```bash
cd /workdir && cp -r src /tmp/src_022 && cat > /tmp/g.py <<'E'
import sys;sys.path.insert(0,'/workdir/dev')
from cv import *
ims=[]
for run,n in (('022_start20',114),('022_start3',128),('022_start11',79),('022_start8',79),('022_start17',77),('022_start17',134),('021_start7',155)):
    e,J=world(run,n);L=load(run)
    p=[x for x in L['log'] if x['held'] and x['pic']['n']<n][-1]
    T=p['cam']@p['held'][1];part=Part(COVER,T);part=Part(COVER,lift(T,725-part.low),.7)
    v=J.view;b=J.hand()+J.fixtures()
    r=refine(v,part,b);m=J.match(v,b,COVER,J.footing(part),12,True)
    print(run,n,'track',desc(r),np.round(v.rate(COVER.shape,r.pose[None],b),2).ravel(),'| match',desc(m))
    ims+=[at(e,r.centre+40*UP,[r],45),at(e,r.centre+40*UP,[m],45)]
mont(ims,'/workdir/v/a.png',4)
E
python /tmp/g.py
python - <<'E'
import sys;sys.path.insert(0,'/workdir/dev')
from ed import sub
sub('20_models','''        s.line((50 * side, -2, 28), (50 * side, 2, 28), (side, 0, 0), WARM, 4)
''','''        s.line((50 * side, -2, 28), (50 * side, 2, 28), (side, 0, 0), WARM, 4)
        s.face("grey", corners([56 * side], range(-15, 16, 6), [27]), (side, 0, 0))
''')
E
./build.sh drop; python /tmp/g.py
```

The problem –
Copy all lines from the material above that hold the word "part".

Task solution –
    T=p['cam']@p['held'][1];part=Part(COVER,T);part=Part(COVER,lift(T,725-part.low),.7)
    r=refine(v,part,b);m=J.match(v,b,COVER,J.footing(part),12,True)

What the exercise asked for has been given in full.